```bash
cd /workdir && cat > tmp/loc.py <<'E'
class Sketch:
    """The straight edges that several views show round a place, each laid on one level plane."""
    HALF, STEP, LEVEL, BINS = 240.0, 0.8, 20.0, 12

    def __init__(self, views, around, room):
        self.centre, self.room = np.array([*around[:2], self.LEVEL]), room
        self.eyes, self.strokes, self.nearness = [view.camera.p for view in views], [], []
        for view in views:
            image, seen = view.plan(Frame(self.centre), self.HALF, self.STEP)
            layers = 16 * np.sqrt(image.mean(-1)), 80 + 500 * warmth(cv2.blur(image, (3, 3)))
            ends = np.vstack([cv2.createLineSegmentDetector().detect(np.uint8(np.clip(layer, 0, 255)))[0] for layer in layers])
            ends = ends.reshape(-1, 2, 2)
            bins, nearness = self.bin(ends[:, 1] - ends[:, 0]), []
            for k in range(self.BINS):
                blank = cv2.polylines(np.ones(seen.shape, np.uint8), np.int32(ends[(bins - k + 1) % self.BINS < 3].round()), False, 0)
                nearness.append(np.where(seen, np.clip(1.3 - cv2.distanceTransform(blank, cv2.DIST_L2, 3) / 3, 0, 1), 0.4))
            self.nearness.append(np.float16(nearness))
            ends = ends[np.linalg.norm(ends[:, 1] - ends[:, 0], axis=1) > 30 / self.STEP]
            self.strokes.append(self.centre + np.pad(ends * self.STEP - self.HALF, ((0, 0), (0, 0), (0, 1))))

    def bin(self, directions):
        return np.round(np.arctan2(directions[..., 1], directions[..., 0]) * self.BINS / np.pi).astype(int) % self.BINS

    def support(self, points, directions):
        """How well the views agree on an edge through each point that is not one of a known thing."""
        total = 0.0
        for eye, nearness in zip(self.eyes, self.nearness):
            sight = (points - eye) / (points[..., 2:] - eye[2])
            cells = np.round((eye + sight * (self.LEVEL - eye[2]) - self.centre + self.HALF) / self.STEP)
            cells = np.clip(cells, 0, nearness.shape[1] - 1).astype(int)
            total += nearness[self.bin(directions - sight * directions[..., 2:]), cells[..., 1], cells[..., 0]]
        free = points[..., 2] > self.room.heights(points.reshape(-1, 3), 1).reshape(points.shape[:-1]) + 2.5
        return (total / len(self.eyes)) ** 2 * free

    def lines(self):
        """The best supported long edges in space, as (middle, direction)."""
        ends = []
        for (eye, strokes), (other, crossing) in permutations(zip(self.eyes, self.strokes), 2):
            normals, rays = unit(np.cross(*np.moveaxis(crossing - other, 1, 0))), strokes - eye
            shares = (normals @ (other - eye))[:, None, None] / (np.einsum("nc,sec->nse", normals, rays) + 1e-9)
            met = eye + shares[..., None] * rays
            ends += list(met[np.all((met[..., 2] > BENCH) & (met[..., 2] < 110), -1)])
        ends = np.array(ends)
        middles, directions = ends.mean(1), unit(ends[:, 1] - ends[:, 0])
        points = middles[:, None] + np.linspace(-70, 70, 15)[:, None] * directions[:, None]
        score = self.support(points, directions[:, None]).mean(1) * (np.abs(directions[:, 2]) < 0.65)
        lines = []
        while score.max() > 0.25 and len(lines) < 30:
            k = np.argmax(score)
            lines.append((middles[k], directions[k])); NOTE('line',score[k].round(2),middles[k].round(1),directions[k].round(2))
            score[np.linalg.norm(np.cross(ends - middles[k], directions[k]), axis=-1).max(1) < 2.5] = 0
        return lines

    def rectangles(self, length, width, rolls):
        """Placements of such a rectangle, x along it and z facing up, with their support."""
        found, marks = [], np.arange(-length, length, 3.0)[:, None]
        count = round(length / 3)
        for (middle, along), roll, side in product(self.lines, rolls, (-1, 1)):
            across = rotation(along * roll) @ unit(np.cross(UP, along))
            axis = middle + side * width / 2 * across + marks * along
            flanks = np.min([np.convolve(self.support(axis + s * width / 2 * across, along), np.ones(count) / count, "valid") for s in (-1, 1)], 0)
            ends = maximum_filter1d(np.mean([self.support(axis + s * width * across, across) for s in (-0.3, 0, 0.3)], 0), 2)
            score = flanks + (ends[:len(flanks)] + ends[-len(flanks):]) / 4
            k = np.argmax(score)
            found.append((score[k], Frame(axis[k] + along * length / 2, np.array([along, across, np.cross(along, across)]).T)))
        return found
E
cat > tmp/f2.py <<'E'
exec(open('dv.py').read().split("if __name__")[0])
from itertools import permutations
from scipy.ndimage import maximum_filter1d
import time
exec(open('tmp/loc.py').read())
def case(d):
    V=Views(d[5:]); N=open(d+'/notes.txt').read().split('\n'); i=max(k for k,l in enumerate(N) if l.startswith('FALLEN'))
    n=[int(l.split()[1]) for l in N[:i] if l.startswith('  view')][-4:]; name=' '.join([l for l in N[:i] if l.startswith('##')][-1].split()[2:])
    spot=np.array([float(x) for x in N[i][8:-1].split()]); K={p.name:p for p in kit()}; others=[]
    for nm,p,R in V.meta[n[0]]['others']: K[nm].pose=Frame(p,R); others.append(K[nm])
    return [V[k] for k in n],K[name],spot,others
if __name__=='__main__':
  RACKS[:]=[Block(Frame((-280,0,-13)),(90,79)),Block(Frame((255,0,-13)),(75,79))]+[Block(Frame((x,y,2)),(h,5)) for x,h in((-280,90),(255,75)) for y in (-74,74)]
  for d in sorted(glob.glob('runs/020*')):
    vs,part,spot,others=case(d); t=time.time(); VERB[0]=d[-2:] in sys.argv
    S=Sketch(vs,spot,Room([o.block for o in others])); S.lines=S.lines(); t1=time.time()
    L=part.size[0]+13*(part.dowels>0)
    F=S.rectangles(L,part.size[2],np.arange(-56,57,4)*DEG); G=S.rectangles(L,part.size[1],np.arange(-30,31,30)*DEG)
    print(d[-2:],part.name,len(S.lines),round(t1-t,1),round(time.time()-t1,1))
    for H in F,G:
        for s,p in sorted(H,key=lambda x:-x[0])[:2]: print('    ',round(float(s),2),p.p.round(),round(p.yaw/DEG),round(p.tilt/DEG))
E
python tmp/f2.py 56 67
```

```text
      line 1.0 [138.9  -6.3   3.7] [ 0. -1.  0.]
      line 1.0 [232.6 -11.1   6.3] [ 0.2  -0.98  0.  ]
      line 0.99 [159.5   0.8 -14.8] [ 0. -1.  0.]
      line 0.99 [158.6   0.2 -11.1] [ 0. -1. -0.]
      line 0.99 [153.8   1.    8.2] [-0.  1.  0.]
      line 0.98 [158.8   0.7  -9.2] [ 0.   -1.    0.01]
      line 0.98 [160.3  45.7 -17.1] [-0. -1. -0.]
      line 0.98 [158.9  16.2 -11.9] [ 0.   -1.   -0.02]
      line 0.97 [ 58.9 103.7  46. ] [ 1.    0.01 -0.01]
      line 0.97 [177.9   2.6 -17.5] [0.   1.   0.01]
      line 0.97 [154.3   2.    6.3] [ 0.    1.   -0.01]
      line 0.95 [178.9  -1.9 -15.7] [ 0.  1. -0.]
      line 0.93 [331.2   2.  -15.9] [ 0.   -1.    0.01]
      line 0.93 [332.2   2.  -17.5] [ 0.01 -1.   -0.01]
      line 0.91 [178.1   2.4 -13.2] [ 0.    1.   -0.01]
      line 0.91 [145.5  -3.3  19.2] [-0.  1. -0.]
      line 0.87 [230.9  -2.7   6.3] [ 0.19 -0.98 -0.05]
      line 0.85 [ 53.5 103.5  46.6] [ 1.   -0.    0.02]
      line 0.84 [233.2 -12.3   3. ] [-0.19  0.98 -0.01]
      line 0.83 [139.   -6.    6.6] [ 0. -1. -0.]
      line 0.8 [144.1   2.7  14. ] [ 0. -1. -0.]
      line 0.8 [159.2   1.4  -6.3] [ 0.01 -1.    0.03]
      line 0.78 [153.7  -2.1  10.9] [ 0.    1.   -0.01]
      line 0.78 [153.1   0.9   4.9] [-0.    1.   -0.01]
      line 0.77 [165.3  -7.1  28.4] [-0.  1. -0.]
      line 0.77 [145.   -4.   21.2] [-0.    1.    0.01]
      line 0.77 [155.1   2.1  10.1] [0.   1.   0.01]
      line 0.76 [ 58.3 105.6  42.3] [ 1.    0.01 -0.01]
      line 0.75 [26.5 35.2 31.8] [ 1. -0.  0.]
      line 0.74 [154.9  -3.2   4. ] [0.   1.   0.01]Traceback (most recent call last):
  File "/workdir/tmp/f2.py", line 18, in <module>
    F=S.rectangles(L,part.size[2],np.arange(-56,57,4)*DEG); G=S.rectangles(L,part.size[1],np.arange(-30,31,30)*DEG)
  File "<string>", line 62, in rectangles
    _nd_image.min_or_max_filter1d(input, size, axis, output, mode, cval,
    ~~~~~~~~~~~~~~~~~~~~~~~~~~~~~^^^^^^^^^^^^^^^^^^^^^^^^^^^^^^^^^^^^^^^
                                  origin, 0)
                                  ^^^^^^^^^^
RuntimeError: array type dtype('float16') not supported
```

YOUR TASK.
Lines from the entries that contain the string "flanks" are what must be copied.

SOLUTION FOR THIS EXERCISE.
            flanks = np.min([np.convolve(self.support(axis + s * width / 2 * across, along), np.ones(count) / count, "valid") for s in (-1, 1)], 0)
            score = flanks + (ends[:len(flanks)] + ends[-len(flanks):]) / 4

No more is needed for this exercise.